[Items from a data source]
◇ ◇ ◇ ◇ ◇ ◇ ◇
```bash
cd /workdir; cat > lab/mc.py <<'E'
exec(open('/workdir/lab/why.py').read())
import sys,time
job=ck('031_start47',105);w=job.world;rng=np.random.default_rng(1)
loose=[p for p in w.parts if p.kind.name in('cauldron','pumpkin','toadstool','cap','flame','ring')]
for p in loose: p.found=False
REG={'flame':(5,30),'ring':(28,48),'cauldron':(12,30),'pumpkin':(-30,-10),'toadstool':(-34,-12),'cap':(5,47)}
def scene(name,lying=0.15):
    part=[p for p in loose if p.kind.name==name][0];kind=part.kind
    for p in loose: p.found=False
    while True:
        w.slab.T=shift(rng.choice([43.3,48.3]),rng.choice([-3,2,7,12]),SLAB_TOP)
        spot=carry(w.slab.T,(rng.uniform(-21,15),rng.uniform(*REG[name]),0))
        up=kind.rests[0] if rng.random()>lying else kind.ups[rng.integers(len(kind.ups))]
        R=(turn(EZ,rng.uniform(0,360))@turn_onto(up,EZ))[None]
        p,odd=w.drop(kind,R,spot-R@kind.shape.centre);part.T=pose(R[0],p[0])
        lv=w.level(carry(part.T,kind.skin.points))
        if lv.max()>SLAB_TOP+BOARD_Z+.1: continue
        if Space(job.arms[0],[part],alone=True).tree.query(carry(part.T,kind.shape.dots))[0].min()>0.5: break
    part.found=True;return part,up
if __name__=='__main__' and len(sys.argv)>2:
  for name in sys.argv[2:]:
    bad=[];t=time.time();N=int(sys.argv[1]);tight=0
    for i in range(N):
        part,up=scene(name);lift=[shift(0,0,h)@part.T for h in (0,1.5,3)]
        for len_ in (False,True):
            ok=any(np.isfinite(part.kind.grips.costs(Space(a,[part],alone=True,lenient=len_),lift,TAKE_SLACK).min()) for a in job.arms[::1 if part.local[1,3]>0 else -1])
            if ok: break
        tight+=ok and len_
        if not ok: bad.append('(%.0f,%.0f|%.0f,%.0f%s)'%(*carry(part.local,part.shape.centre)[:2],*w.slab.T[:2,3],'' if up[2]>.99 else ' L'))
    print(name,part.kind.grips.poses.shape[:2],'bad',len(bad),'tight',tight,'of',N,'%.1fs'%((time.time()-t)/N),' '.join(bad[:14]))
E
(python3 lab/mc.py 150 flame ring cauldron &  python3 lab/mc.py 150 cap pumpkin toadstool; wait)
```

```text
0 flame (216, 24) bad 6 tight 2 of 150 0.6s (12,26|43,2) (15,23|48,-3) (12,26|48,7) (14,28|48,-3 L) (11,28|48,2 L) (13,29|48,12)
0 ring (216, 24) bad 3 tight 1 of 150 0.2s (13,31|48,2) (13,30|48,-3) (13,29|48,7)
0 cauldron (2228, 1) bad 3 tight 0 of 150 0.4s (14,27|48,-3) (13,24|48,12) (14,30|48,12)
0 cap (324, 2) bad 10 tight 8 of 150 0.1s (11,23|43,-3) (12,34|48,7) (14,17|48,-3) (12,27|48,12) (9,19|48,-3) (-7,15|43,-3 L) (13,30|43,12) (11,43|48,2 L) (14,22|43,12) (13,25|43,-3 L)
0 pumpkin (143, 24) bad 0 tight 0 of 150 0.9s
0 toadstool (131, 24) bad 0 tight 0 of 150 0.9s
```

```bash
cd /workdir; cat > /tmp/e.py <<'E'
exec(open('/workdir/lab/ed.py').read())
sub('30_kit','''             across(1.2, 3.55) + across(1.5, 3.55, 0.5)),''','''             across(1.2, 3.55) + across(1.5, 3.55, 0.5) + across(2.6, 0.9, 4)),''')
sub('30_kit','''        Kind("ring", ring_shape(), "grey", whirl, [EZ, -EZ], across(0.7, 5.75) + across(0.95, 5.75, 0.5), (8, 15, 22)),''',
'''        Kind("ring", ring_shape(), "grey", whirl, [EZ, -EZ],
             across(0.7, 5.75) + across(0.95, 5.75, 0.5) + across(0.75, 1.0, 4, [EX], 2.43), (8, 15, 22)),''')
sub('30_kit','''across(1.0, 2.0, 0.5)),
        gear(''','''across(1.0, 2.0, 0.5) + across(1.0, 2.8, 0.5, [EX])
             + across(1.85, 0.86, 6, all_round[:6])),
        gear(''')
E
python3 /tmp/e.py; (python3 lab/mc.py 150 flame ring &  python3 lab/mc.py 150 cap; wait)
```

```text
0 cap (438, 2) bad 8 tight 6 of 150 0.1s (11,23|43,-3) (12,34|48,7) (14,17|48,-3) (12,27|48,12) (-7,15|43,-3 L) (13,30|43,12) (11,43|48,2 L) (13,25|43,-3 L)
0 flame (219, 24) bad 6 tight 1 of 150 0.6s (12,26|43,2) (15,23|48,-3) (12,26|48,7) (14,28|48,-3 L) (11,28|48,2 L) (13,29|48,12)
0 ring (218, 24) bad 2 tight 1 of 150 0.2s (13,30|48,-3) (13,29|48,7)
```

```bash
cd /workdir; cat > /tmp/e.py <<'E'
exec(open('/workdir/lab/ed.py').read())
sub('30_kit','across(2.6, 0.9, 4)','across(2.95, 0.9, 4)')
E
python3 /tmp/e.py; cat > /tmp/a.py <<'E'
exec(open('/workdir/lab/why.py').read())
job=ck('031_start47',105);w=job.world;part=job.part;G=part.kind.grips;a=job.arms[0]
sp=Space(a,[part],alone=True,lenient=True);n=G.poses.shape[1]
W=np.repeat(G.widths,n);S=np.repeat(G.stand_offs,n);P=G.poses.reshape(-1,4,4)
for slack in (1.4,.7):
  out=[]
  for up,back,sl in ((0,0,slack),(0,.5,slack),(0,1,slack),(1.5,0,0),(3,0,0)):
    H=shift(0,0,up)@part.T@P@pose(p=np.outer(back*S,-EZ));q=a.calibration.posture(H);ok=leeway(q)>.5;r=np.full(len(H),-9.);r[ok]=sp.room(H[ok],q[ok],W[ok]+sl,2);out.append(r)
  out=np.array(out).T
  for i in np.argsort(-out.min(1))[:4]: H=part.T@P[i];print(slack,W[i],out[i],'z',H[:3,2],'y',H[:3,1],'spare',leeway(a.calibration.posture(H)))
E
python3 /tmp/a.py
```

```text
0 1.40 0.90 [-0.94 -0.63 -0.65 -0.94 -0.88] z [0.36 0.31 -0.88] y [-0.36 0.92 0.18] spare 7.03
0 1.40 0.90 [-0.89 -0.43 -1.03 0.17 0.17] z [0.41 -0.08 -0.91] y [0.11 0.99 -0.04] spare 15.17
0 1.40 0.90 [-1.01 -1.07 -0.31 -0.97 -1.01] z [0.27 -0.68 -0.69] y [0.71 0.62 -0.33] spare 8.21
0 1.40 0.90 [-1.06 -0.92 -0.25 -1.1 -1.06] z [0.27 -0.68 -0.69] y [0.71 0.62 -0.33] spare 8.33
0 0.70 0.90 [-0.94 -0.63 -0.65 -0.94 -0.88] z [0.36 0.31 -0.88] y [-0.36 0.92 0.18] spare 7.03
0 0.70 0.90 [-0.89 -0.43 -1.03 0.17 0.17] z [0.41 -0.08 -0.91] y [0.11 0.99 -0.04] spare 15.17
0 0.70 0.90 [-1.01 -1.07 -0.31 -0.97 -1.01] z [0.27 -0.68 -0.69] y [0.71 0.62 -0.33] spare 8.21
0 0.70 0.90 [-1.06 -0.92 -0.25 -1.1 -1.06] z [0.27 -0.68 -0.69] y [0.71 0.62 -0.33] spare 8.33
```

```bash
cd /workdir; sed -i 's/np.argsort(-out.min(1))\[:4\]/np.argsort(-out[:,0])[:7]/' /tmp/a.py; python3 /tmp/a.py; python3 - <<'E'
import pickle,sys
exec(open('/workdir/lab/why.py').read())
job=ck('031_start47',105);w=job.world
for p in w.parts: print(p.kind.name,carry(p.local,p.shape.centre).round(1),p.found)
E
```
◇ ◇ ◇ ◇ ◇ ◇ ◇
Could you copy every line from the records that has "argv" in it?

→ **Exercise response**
if __name__=='__main__' and len(sys.argv)>2:
  for name in sys.argv[2:]:
    bad=[];t=time.time();N=int(sys.argv[1]);tight=0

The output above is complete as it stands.